Gravity, attraction is the force that keeps the planets in orbit, because of it objects released from the hands fall to the floor. A person notices gravity more, but the electromagnetic action is many times more powerful. The force that attracts (or repels) charged particles in an atom is 1,000,000,000,000,000,000,000,000,000,000,000 times more powerful than gravity in it. But there is an even stronger force at the center of the nucleus that can hold protons and neutrons together.
Reactions in nuclei create energy like in nuclear reactors where atoms are split. The heavier the element, the more particles its atoms are built from. If we add up the total number of protons and neutrons in an element, we find out itmass. For example, Uranium, the heaviest element found in nature, has an atomic mass of 235 or 238.
Dividing an atom into levels
The energy levels of an atom are the size of the space around the nucleus, where the electron is in motion. There are 7 orbitals in total, corresponding to the number of periods in the periodic table. The more distant the location of the electron from the nucleus, the more significant reserve of energy it has. The period number indicates the number of atomic orbitals around its nucleus. For example, Potassium is an element of the 4th period, which means that it has 4 energy levels of the atom. The number of a chemical element corresponds to its charge and the number of electrons around the nucleus.

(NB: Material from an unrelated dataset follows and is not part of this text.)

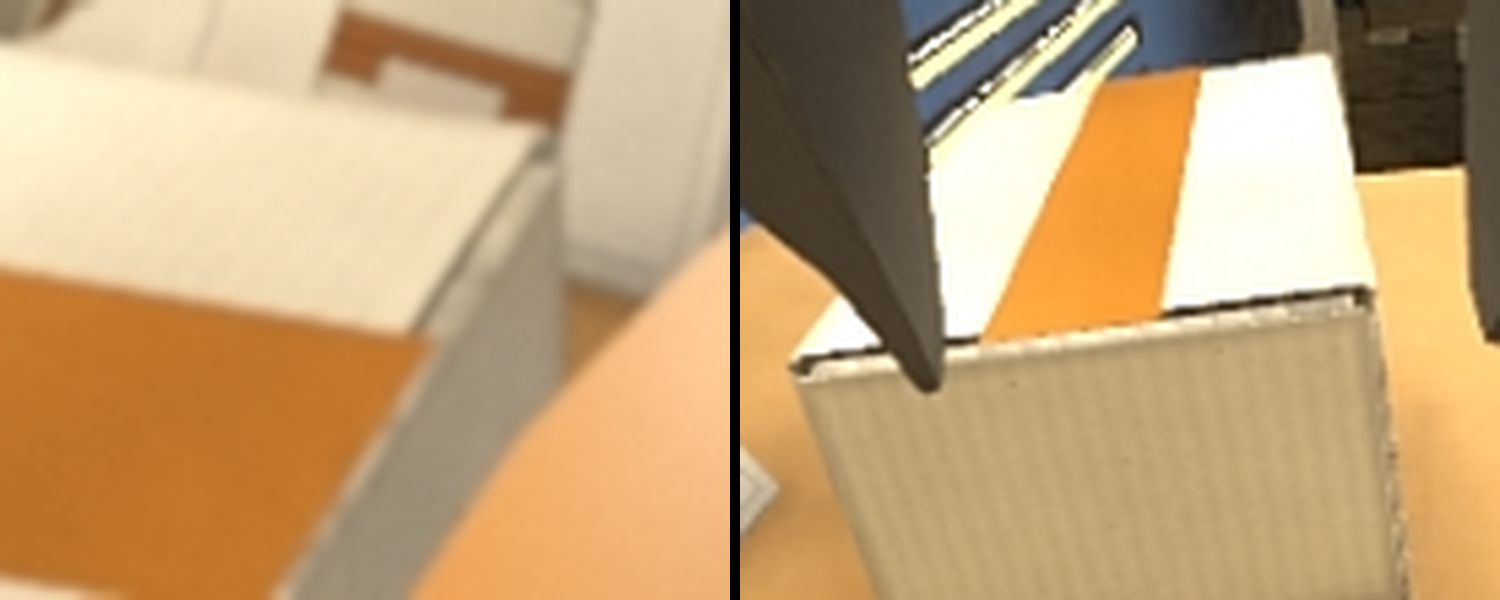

Atom is a source of energy
Probably the most famous scientific formula was discovered by the German physicist Einstein. She claims that mass is nothing but a form of energy. Based on this theory, it is possible to turn matter into energy and calculate by the formula how much of it can be obtained. The first practical result of this transformation was atomic bombs, which were first tested in the Los Alamos desert (USA), and then exploded over Japanese cities. And although only a seventh of the explosive turned into energy, the destructive power of the atomic bomb was terrible.
In order for the core to release its energy, it must collapse. To split it, it is necessary to act with a neutron from outside. Then the nucleus breaks up into two other, lighter ones, while providing a huge release of energy. Decay leads to the release of other neutrons,and they continue to split other nuclei. The process turns into a chain reaction, resulting in a huge amount of energy.
Pros and cons of using nuclear reaction in our time
Destructive force, which is released during the transformation of matter, humanity is trying to tame at nuclear power plants. Here, the nuclear reaction does not take place in the form of an explosion, but as a gradual release of heat.
Production of atomic energy has its pros and cons. According to scientists, in order to maintain our civilization at a high level, it is necessary to use this huge source of energy. But it should also be taken into account that even the most modern developments cannot guarantee the complete safety of nuclear power plants. In addition, radioactive waste produced during energy production, if stored improperly, can affect our descendants for tens of thousands of years.
After the accident at the Chernobyl nuclear power plant, more and more people consider the production of nuclear energy to be very dangerous for humanity. The only safe power plant of this kind is the Sun with its huge nuclear energy. Scientists are developing all kinds of models of solar cells, and perhaps in the near future, humanity will be able to provide itself with safe atomic energy.